You are never declared innocent, no matter what.

The Hernandez conviction was overturned upon his suicide because in Massachusetts, if your appeal is unfinished upon death, you are declared free at last. It need not matter how heinous you were, or how and who you killed, you are no longer a convicted killer. Your jury has wasted its time. Your victim’s family is thrown into turmoil. You are released from prison for cremation or burial.

The evil you did lives on. The good was interred in the state Supreme Court.

So, the Supreme Court feels it has restored justice by playing ping-pong and pin-ball with the guilt of Aaron Hernandez. The law was called archaic and insensitive to modern victims. Hence, Hernandez is back in the eternal prison cell of ghosts like Jacob Marley.

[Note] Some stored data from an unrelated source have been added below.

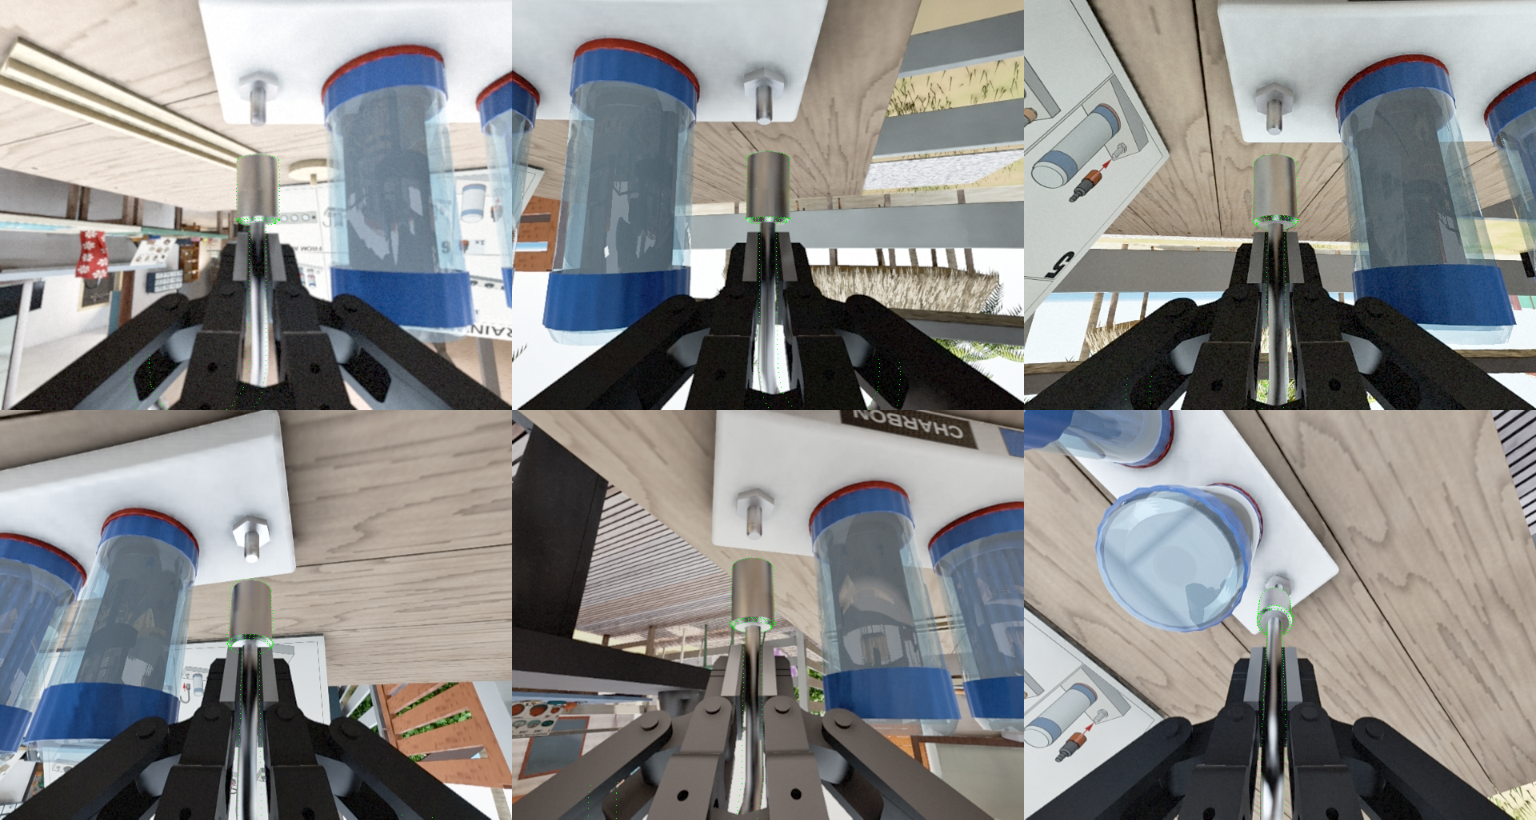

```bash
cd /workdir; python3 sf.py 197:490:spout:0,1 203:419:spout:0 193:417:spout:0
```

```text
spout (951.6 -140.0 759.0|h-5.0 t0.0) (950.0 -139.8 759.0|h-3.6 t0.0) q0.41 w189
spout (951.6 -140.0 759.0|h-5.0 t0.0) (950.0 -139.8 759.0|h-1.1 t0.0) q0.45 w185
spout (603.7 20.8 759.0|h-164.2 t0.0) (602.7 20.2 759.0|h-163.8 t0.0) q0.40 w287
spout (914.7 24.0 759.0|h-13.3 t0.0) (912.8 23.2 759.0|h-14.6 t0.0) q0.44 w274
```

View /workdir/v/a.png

We presume such a finding is enough to send the dead scrambling back to their previous haunts: like the mansion in Attleboro where Hernandez lived his rococo lifestyle. It remained empty for years. No one would dare stay there overnight.

If you want to guarantee that the spirit of Hernandez remains housebound to the place where his victim often visited, you have restored the dead zone. It is likely that Odin Lloyd, the victim, may also be there.

What a cozy arrangement: killer and victim stuck together for eternity. When you play ping-pong with fatality, your fate may be hell on earth and re-living what is never dead.

William Russo is author of the notorious book, The Strange Case of Aaron Hernandez. You can buy it in the old-fashioned print style, or a version designed for you if you are a smartreader.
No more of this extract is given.